Kegiatan tersebut dipimpin langsung oleh Bupati Barito Utara H. Shalahuddin, didampingi Wakil Bupati Felix Soenadi Y. Tingan, unsur Forkopimda, kepala perangkat daerah, serta para petani setempat.
Dalam sambutannya, Bupati Shalahuddin menegaskan bahwa sektor pertanian merupakan tulang punggung perekonomian daerah yang harus terus diperkuat di tengah tantangan global seperti perubahan iklim dan fluktuasi harga pangan.
“Upaya untuk memperkuat produktivitas dan modernisasi pertanian adalah keharusan yang tidak bisa ditunda. Jagung hibrida memiliki potensi hasil tinggi, tahan hama, dan masa tanam yang singkat. Dengan pengolahan lahan yang baik serta dukungan teknologi, hasil produksi bisa meningkat signifikan,” ujar Bupati.
Lebih lanjut, ia menegaskan bahwa kegiatan tanam bersama ini merupakan bagian dari program kerja pemerintah daerah dalam mendorong pemberdayaan pertanian rakyat secara terpadu dan berkelanjutan.
“Kami ingin memastikan bahwa petani tidak hanya mampu menghasilkan panen melimpah, tetapi juga mendapatkan harga jual yang menguntungkan. Ini bukan sekadar kegiatan seremonial, tetapi langkah konkret memperkuat ketahanan pangan dan ekonomi masyarakat,” tegasnya.
Pada kesempatan tersebut, Bupati juga memberikan apresiasi kepada Dinas Pertanian, penyuluh, pemerintah kecamatan, aparatur desa, serta seluruh pihak yang mendukung kegiatan tersebut.
Sementara itu, Plt. Kepala Dinas Pertanian Barito Utara, Eveready Noor, dalam laporannya menyampaikan bahwa jagung hibrida telah ditetapkan sebagai salah satu komoditas unggulan daerah. Pada tahun 2025, Dinas Pertanian menyalurkan 30,7 ton benih jagung hibrida ke sejumlah sentra produksi di berbagai kecamatan.
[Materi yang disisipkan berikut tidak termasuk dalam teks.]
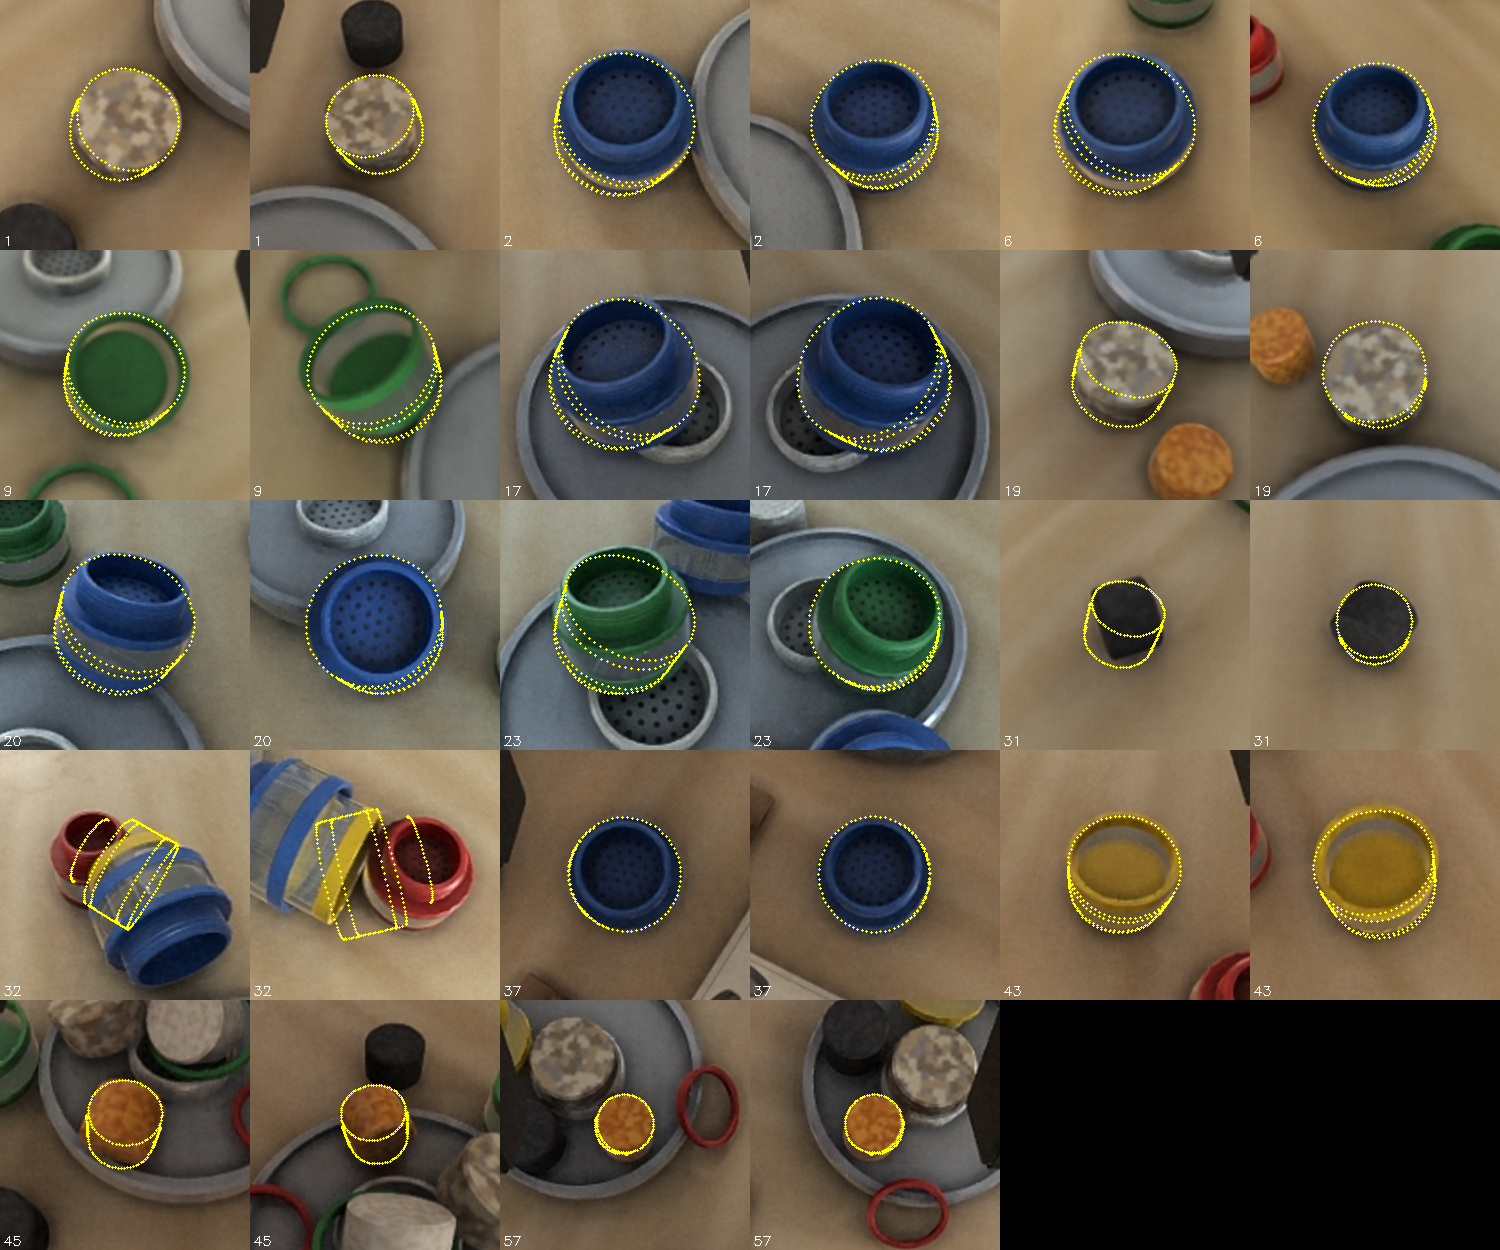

“Kegiatan tanam kali ini menggunakan varietas Pertiwi 5, dengan potensi hasil 4–6 ton per hektare. Melalui program ini, kita harapkan pertanian di Barito Utara semakin maju, produktif, dan mampu meningkatkan kesejahteraan petani,” jelasnya.
Eveready Noor juga berharap agar sinergi antarperangkat daerah dalam pengembangan pertanian terus diperkuat sesuai arahan Bupati.
Sebagai bentuk dukungan nyata, pemerintah daerah juga menyerahkan bantuan pertanian berupa benih jagung, alat perontok padi, alat tanam jagung, pupuk, dan obat-obatan pertanian kepada sejumlah kelompok tani.
Adapun penerima bantuan meliputi:
Kelompok Tani Bina Karya, Dwipa Mandiri, dan Sido Makmur (benih jagung), Kelompok Tani Adil Makmur, Tunas Mekar, dan Sido Makmur (alat perontok padi). Kelompok Tani Tani Subur (alat tanam jagung),
serta Kelompok Tani Bina Usaha (paket pupuk dan obat-obatan pertanian).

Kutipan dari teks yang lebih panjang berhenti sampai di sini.